Ajaran aswaja tidaklah pernah jumud, tidak kaku, tidak eksklusif, tidak elitis dan juga tidak mengenal status-quo. Ia bisa berkembang dengan fleksibel berkat potensi nahdlah yang dimilikinya. Rangkaian historis dan metodologi mulai dari Rasulullah sampai manhaj a-taghayyur alijtima’i merupakan pemaknaan aswaja sebagai metode berpikir dan bertindak yang digariskan oleh para sahabat Nabi dan tabiin yang sangat erat kaitannya dengan situasi politik dan sosial yang meliputi masyarakat muslim waktu itu.

Dari sinilah lahir pemikiran dan tindakan keislaman dalam berbagai bidang yang tetap berada dalam satu roh, yaitu senantiasa berada di jalur moderat. Selalu bisa beradaptasi dalam segala situasi dan kondisi, itulah watak Islam aswaja. Posisi moderasi ini bisa diibaratkan dengan titik tengah biji kelereng yang bulat. Makin besar bulatannya, titik tengahnya pun kian besar pula.

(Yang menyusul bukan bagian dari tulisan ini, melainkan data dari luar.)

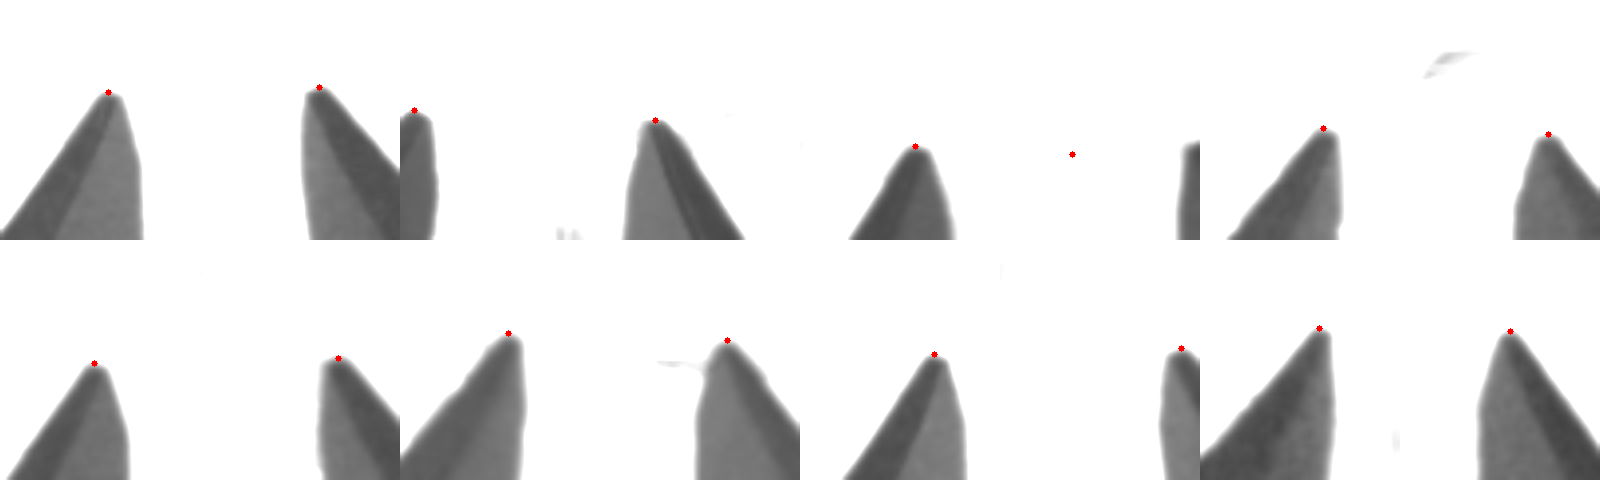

Dengan makin berkembangnya konsep moderasi tersebut, makin berkembang pula daya jangkau dan potensinya mengikuti perkembangan zaman. Jelaslah, model pengamalan Islam ini yang inheren dengan keindonesiaan. Islam aswaja yang sejak awal berwatak inklusif, pluralis, dan nasionalis. Karena itu, jangan sekali-kali melukai Indonesia dengan radikalisme dan terorisme.